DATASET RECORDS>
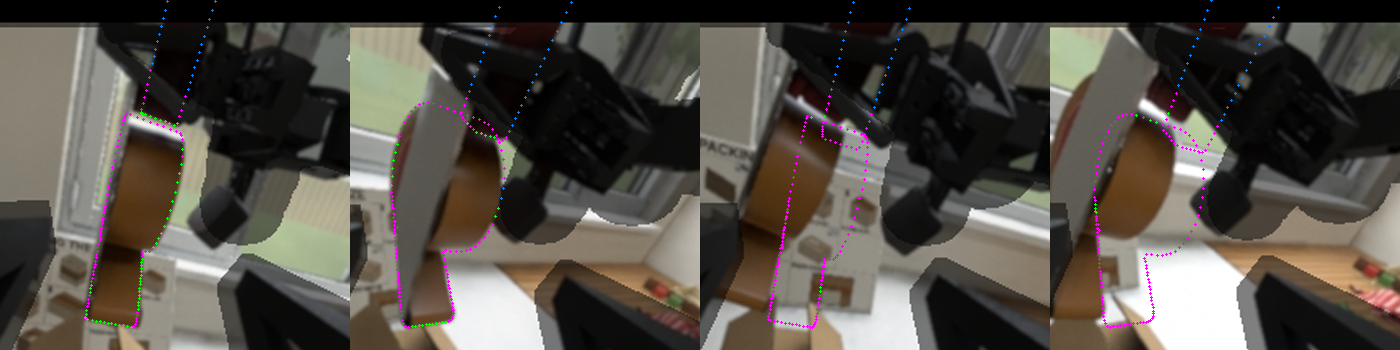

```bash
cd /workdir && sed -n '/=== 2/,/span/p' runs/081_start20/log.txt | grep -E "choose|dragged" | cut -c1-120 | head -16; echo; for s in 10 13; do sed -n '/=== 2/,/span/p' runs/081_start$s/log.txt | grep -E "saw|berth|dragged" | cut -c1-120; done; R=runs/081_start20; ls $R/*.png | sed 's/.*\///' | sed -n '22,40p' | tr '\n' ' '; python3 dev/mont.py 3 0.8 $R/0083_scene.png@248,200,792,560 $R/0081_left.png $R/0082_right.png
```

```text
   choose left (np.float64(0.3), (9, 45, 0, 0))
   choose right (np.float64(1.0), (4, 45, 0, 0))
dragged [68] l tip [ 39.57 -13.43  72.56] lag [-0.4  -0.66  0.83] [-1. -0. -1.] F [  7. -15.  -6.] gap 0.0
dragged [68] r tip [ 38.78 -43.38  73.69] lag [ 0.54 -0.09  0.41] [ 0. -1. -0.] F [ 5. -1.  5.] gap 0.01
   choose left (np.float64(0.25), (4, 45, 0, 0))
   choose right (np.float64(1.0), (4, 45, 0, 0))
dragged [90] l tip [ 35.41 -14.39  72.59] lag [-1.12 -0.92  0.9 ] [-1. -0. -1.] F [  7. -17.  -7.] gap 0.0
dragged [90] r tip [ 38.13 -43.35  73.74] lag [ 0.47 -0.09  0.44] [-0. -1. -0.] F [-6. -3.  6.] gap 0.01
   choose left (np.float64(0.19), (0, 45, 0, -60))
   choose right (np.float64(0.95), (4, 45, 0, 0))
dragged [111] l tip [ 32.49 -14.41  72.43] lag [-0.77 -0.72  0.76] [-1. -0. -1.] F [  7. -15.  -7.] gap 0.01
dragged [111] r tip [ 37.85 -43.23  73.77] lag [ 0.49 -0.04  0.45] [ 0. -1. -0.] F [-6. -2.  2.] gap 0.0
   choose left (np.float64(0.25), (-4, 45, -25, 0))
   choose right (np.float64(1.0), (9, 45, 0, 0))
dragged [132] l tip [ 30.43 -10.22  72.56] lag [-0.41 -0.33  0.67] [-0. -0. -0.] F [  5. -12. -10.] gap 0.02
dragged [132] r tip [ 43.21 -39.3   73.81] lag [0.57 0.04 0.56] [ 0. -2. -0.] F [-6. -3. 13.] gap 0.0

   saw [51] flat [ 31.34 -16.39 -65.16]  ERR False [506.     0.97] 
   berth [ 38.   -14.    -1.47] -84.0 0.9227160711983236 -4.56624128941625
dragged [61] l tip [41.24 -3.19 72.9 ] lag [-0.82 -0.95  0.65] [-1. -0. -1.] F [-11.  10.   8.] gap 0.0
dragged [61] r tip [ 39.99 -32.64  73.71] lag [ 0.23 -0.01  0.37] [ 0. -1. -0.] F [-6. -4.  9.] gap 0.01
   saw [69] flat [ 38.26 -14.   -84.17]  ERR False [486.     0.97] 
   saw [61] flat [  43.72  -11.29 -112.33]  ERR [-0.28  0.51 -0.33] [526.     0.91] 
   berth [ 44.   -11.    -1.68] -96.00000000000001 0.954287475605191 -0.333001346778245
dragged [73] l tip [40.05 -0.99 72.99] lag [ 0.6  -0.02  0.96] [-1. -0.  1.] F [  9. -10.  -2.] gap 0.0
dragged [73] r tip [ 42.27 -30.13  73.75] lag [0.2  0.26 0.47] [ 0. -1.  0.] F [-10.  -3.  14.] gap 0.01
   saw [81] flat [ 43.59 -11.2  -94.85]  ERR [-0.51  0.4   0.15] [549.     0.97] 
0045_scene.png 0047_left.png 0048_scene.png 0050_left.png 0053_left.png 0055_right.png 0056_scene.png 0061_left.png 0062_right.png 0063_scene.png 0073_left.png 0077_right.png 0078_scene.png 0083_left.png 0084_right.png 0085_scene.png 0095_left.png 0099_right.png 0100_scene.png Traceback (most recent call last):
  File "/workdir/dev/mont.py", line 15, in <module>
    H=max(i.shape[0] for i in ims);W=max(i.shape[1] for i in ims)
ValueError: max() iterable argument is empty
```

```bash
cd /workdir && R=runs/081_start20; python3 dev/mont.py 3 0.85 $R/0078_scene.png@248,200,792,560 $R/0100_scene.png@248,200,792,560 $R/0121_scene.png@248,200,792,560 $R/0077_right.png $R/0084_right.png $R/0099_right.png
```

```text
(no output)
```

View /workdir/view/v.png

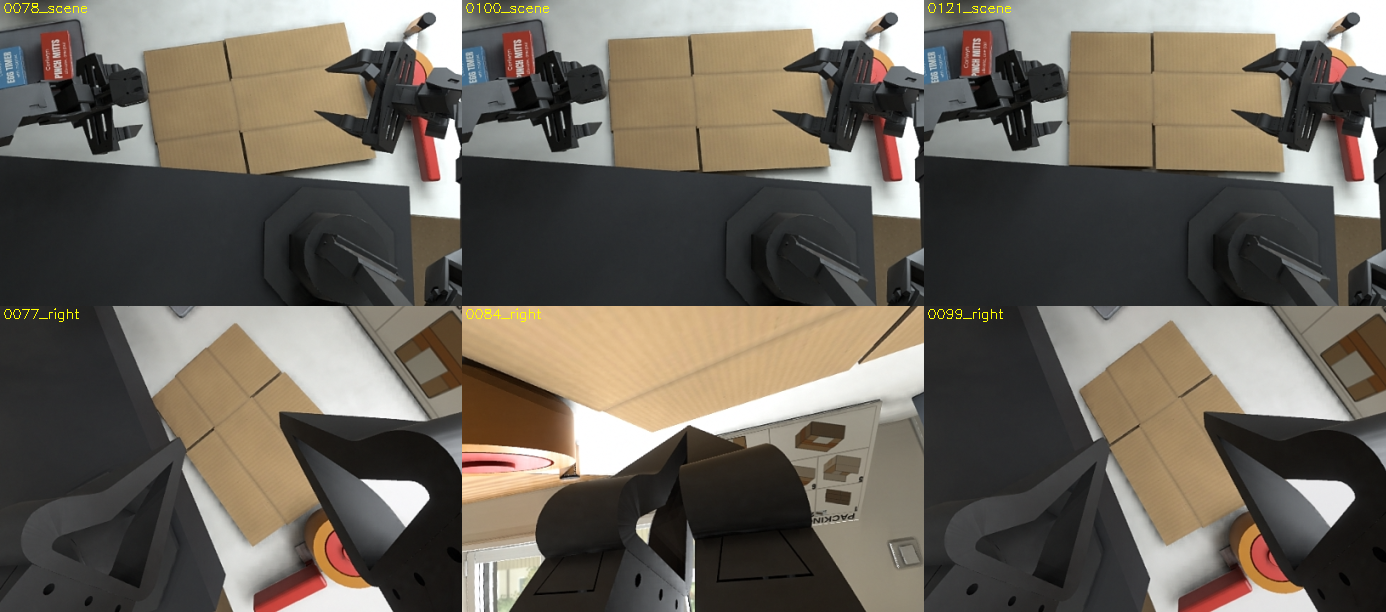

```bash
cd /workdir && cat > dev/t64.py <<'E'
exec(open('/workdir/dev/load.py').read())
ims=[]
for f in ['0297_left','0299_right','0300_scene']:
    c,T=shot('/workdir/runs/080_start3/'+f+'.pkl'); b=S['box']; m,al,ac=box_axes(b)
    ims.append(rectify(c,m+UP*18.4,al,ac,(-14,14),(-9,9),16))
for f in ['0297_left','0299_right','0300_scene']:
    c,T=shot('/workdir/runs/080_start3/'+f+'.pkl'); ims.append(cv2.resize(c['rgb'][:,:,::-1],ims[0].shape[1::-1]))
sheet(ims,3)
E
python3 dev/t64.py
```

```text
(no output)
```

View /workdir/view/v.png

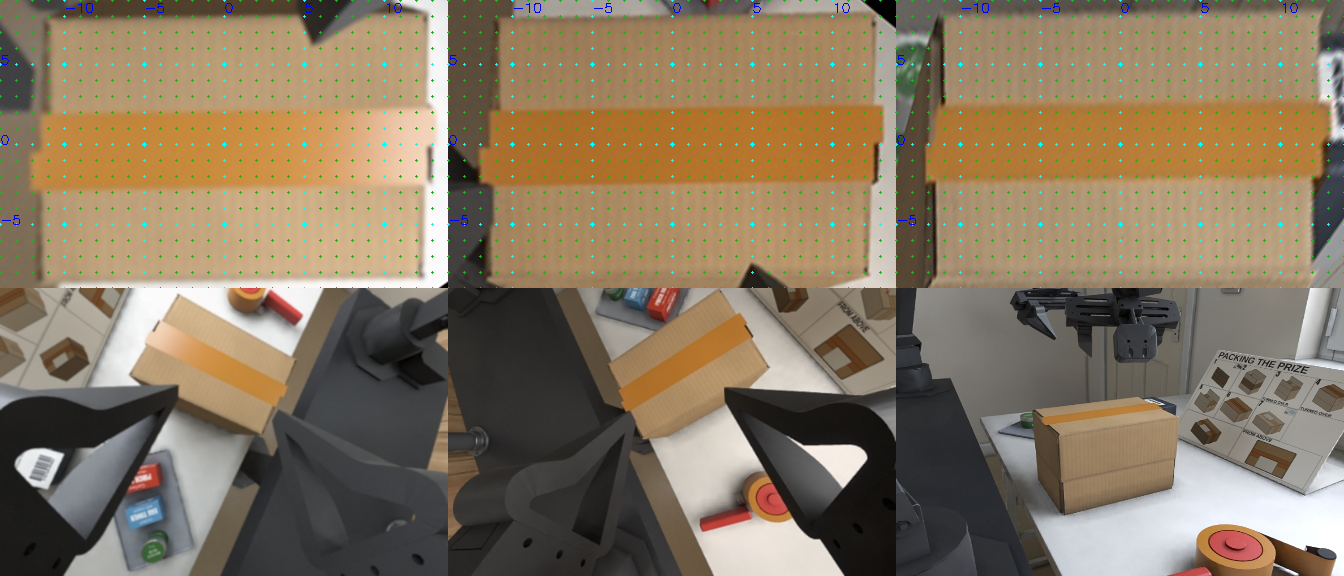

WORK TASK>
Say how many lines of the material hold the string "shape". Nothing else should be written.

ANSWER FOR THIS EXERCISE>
2